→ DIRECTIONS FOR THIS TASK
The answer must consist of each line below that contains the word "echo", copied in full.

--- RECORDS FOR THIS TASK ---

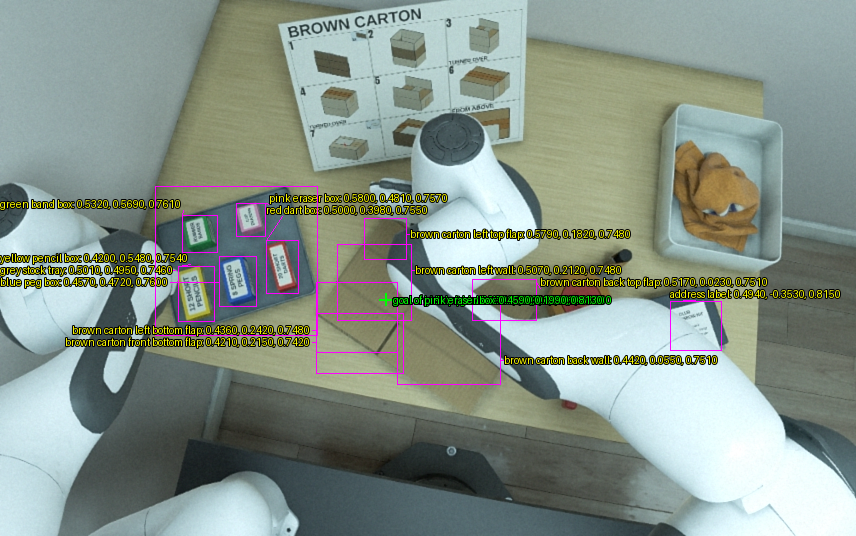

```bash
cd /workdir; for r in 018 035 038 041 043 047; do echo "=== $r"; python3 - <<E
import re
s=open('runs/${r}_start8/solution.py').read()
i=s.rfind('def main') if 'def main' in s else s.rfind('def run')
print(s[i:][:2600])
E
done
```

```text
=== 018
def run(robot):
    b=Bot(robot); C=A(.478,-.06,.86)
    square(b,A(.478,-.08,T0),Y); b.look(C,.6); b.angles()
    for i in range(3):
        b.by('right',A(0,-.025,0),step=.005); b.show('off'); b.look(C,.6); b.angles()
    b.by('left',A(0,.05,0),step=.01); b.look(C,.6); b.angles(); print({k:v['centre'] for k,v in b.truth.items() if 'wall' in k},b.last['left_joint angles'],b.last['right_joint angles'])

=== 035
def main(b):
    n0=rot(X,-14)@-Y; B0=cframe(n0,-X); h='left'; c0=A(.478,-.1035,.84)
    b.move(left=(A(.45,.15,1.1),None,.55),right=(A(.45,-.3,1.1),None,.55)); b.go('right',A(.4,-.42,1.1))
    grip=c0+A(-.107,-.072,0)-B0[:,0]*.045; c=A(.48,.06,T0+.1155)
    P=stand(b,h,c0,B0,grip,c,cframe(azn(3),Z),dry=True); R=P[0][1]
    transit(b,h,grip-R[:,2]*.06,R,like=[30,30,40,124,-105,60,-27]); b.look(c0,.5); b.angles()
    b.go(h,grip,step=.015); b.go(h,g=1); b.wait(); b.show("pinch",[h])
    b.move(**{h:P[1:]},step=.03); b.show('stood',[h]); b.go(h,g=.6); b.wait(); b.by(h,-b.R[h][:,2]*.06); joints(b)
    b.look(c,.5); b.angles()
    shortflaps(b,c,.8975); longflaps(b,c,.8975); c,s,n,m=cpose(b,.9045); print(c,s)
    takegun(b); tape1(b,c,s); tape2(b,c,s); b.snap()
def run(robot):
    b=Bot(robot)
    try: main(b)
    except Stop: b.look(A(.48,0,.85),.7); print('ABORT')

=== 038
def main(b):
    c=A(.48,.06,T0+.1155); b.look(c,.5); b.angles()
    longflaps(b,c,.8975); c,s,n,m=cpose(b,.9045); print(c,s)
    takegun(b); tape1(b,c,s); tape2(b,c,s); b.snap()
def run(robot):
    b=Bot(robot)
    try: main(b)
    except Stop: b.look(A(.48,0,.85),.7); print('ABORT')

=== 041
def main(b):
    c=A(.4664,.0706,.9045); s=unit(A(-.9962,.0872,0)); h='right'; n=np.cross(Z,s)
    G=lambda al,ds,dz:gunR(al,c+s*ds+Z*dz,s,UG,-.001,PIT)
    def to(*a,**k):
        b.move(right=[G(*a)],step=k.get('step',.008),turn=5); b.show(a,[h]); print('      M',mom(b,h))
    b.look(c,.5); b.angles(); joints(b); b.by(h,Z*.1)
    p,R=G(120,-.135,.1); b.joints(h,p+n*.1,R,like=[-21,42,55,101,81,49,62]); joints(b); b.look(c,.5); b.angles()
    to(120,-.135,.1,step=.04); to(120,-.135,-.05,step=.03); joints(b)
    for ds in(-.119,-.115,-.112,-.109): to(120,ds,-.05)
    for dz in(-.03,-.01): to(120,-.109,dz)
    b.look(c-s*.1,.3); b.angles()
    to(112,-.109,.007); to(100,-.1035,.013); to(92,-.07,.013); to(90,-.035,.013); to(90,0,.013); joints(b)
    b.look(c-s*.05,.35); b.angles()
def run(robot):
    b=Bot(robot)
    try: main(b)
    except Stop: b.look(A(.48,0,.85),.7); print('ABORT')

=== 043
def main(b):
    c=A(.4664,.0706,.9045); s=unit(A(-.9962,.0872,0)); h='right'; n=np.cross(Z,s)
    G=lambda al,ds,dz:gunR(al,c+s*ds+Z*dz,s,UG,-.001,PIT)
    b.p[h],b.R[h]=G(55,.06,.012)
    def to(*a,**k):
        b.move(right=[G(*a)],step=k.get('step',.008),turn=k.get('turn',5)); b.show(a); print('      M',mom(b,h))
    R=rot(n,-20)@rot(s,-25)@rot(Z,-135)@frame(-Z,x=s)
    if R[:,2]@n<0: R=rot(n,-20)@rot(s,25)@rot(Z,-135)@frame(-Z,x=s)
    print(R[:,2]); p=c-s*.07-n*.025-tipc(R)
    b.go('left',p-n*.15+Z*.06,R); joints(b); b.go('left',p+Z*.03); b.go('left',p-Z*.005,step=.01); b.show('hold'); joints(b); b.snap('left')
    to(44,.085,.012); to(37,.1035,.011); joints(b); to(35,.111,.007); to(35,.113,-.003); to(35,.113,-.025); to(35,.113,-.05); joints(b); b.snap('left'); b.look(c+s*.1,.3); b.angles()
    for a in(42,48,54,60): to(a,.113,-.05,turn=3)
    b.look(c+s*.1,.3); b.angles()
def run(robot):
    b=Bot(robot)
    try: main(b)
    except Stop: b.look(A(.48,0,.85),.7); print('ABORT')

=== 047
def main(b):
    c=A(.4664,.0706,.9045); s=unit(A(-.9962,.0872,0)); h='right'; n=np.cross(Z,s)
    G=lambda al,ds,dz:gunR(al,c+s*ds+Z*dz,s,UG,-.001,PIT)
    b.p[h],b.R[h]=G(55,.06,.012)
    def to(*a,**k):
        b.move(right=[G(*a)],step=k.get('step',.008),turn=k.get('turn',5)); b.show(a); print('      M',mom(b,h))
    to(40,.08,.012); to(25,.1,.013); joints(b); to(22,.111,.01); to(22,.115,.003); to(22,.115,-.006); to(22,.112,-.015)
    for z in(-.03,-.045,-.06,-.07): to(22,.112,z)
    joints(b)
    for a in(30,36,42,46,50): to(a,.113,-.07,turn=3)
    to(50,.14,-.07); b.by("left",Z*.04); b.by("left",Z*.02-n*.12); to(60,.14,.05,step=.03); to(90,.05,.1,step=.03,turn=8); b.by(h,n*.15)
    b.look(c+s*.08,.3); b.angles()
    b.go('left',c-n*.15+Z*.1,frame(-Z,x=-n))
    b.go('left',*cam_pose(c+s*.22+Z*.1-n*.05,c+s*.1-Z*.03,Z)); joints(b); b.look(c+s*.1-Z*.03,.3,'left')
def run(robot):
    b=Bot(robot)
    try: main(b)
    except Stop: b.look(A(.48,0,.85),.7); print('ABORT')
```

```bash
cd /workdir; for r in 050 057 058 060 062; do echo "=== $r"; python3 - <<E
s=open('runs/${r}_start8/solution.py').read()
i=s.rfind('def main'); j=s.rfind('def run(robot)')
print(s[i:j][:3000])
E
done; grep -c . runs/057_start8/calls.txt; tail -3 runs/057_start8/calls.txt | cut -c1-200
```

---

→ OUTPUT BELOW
cd /workdir; for r in 018 035 038 041 043 047; do echo "=== $r"; python3 - <<E
cd /workdir; for r in 050 057 058 060 062; do echo "=== $r"; python3 - <<E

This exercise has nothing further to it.